② リーガル/コンプライアンスプロフェッショナルサービス(LCPS)事業
この事業は、フォレンジックサービス、フォレンジックツール販売・サポート,フォレンジックトレーニングサービス、コンプライアンス支援の4つの事業から構成されています。
フォレンジックサービスにつきましては、eディスカバリ事業で培った技術をフォレンジックサービスに応用した案件を獲得することができ、売上高は299,094千円(前期比24.2%増)となりました。
フォレンジックツール販売・サポートにつきましては、前期の大規模な売上に比べ、案件数は安定していたものの小規模な案件の引き合いが多く、売上高は46,270千円(前期比26.1%減)となりました。
フォレンジックトレーニングサービスにつきましては、官公庁へのトレーニング案件の多くが終了したため、売上高は6,324千円(前期比78.1%減)となりました。
コンプライアンス支援につきましては、前連結会計年度にあった案件が終了したことに伴い、売上高は4,300千円(前期比50.6%減)となりました。
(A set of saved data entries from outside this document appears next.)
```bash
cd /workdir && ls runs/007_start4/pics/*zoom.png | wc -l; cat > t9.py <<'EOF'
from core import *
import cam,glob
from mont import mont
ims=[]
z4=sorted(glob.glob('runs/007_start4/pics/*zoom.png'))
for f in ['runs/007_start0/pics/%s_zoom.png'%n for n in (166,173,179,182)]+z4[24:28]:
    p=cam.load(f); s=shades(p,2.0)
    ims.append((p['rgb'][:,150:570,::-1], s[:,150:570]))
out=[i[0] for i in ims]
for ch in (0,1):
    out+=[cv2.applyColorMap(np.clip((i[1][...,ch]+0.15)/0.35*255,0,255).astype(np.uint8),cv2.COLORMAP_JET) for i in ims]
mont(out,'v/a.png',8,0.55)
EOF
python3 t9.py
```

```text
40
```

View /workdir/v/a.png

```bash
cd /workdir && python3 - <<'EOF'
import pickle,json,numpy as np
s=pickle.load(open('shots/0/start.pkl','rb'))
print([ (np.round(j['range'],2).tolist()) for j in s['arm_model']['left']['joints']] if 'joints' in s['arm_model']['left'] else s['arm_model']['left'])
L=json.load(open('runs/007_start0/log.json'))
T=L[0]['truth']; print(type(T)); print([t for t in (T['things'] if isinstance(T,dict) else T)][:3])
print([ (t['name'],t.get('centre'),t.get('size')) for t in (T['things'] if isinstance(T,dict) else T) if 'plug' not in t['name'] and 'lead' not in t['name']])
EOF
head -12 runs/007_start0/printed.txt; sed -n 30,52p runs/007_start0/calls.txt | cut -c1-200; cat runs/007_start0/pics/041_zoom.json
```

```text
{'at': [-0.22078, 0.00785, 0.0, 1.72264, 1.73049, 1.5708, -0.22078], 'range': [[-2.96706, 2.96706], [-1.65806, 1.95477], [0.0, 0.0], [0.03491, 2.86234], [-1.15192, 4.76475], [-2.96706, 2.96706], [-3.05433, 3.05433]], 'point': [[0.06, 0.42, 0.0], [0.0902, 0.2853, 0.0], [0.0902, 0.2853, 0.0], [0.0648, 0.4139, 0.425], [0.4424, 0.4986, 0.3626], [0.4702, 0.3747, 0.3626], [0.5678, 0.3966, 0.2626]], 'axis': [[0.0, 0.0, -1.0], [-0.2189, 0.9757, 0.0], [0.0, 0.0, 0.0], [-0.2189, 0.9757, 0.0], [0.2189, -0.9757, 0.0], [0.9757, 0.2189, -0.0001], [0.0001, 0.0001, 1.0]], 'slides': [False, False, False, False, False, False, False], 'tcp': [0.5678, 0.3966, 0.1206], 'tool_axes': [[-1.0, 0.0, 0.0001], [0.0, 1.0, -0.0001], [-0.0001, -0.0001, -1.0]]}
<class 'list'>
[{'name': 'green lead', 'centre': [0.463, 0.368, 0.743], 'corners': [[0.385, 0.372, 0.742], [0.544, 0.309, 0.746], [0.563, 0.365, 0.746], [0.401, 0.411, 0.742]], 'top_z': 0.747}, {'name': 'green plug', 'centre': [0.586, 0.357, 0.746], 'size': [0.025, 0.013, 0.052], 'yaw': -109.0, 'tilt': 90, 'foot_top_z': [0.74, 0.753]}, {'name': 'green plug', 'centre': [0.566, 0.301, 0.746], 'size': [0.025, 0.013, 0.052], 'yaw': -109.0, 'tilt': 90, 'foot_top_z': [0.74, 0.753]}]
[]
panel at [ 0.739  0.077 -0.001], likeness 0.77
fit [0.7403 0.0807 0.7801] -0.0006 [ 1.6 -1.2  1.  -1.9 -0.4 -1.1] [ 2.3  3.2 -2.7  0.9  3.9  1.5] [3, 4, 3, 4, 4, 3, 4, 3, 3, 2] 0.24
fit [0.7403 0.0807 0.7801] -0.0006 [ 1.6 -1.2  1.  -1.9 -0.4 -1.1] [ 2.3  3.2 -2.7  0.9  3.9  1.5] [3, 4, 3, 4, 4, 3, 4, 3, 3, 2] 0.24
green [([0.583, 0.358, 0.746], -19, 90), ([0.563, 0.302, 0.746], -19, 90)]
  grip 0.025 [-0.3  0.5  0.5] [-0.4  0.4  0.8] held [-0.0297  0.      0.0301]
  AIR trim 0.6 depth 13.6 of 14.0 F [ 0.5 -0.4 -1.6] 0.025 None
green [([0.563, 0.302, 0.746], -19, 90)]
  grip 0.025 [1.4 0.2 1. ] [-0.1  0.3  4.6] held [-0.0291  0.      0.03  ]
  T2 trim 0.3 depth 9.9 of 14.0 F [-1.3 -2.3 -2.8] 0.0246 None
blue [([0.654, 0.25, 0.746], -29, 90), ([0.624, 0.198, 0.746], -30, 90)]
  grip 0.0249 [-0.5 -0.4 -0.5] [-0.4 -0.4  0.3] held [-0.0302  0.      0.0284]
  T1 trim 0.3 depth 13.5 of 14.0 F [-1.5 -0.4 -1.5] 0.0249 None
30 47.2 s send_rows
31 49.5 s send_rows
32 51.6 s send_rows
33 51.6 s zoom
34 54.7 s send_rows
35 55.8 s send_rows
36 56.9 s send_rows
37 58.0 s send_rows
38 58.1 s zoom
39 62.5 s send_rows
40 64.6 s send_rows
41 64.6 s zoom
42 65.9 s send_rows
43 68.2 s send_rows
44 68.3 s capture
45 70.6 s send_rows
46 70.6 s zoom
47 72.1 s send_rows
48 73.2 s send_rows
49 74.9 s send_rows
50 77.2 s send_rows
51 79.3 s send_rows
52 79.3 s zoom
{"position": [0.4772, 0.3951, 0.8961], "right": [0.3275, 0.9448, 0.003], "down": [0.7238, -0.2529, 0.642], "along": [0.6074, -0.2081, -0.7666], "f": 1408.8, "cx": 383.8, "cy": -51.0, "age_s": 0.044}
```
以上の結果、リーガル/コンプライアンスプロフェッショナルサービス(LCPS)事業の売上高は355,990千円(前期比4.4%増)となりました。
③ その他の事業
その他の事業につきましては、テックロー・ソリューションズ社におけるソフトウェア販売の売上が加わったことにより売上高85,429千円(前期比40.8%増)となりました。
また、下半期には医療、マーケティング、知財分析やSNSの分野での専門的な知見を持つパートナーと協業し、当社人工知能を活用した新規事業分野でプロジェクトを開始しています。
(2) キャッシュ・フローの状況
当連結会計年度末における現金及び現金同等物(以下、「資金」という。)は、2,718,259千円となりました。
当連結会計年度末における各キャッシュ・フローの状況と、その主な要因は次のとおりであります。
(営業活動によるキャッシュ・フロー)
営業活動の結果得られた資金は1,022,576千円(前期比995,656千円の増加)となりました。これは主に、税金等調整前当期純利益の計上によるものであります。
(投資活動によるキャッシュ・フロー)
投資活動により支出した資金は1,417,182千円(前期比763,709千円の増加)となりました。これは主に連結の範囲の変更を伴う子会社株式の取得による支出891,575千円によるものであります。
(財務活動によるキャッシュ・フロー)
財務活動により増加した資金は1,679,696千円(前期比922,808千円の増加)となりました。これは主に株式の発行による収入1,155,600千円、長期借入金の借入による収入800,000千円によるものであります。